К большой радости Купермана, его старания были тут же вознаграждены. Уже через неделю после получения рукописи Щербаков не только одобрил ее, но и заручился разрешением Сталина разослать 30 тысяч экземпляров книги по фронтам, как только они будут напечатаны [576]
. Вероятно, Куперман был этим вполне удовлетворен; примечательно также, насколько полно соответствует восторженный отзыв на книгу генерал-майора Тюхова исходным помыслам ее автора:«Эта книга оставляет большое впечатление после ее прочтения. Как живой встает образ великого полководца Суворова и зовет на борьбу с врагом, на подвиги за Родину, и не только зовет, но учит, как бороться с врагом внешним и как отвлечь от себя внимание врагов внутренних. Образ Суворова зовет к жизни и внушает душевную силу. Спасибо автору за великие труды, сделанные им по воскрешению образа Суворова как человека-полководца в народе» [577]
.В то же самое время, когда Куперман работал над биографией Суворова, другой пользовавшийся покровительством Сталина писатель, Константин Симонов, вынашивал замысел пьесы, которая должна была добавить новые краски к осуществленному его коллегой довольно заурядному прославлению воинской доблести.

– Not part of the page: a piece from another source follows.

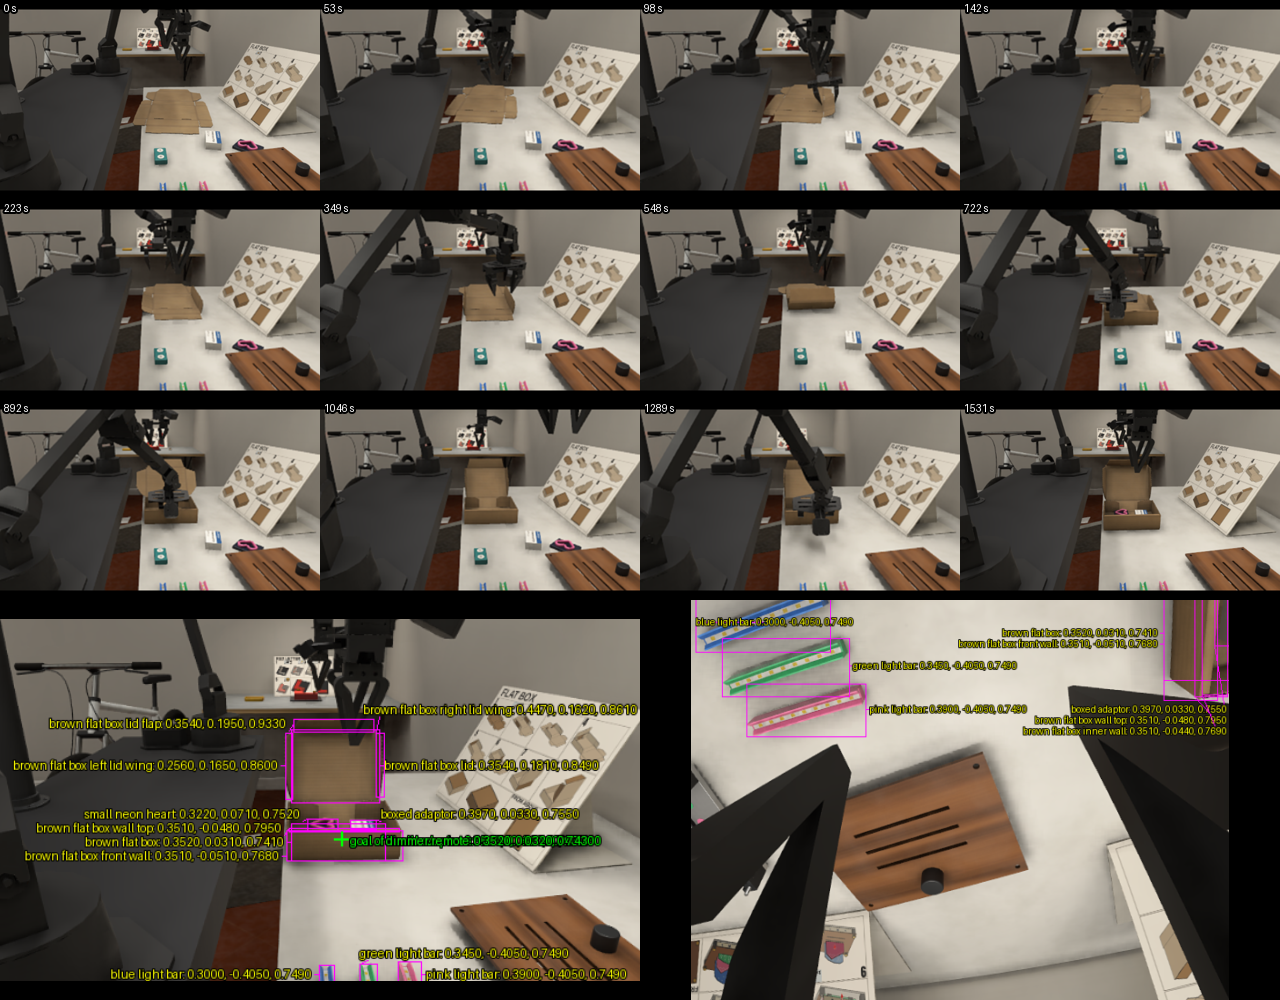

Симонов предпочел мифологизировать не выдающихся полководцев прошлого, а простых воинов-героев, сражающихся на фронте, и соответственно озаглавил свою пьесу «Русские люди». Такую же цель преследовали Алексей Толстой в своем рассказе «Русский характер» и Илья Сельвинский в «Русской пехоте» [578]
. Эти произведения объединяет поклонение всему русскому и симбиоз жанров — исторической биографии, драмы, прозаического вымысла и поэзии, – который был характерной чертой литературы в течение всей войны. В середине 1944 года, когда Красная Армия уже прогнала немецкие войска со своей земли и воевала на территории современной Польши, Агитпроп продолжал призывать писателей к сочинению книг о героях русской истории. О непоколебимой значимости патриотической темы говорят публиковавшиеся в «Правде» дискуссионные статьи, которые развивали вопросы, затронутые литераторами, и носили заглавия «Образование в России русского многонационального государства», «Героическая традиция великого русского народа» и т. п. [579]В течение всей войны советская художественная литература работала в тесном контакте с прессой. Если до 1941 года выдающиеся представители творческой интеллигенции время от времени печатались в центральных газетах, то с началом войны стараниями С. А. Лозовского, представителя Щербакова в Совинформ-бюро, эта практика была принята за правило [580]
. Журнал «Красная звезда» вскоре ввел в свой штат Симонова, Эренбурга, Гроссмана, Панферова, Суркова и Тихонова и воевал с «Правдой» за преимущественное право публикации произведений Толстого и Шолохова. Этот прилив талантливых сил в корне преобразил советскую прессу. Симонов, Эренбург и другие писатели отвергли традиционный набор избитых фраз и приевшихся всем клише и стремились говорить с читателем «своим голосом» [581].Популизм практически неизбежно придавал всему русскому высокую ценность — как в исторической перспективе, так и применительно к современной ситуации. Вряд ли стоит удивляться, что писатели вроде Алексея Толстого неустанно подчеркивали историческую роль русского народа как «первого среди равных» [582]
, но ведь и другие писатели, считавшиеся, как Эренбург, более «советскими», также обратились к неонационалистским лозунгам. Интересна с этой точки зрения фигура Эренбурга, чье еврейское происхождение, обширные заграничные связи и поездки по всей Европе иногда побуждали его занять позицию, которую издатели находили чрезмерно «космополитической» и недостаточно патриотичной [583]. Хотя эти отдельные провинности писателя не привели к серьезным последствиям, погубившим карьеру некоторых из его коллег, отношения Эренбурга с властями были подчас отнюдь не безоблачными [584]. В своих мемуарах он вспоминает один из таких инцидентов, когда Щербаков упрекал писателя за то, что он не учитывает «настроения советских людей». Развивая свою мысль, Щербаков призвал Эренбурга оставить его высокомерный, леворадикальный стиль: «Солдаты хотят услышать о Суворове, а вы цитируете Гейне… Бородино теперь ближе, чем Парижская Коммуна» [585].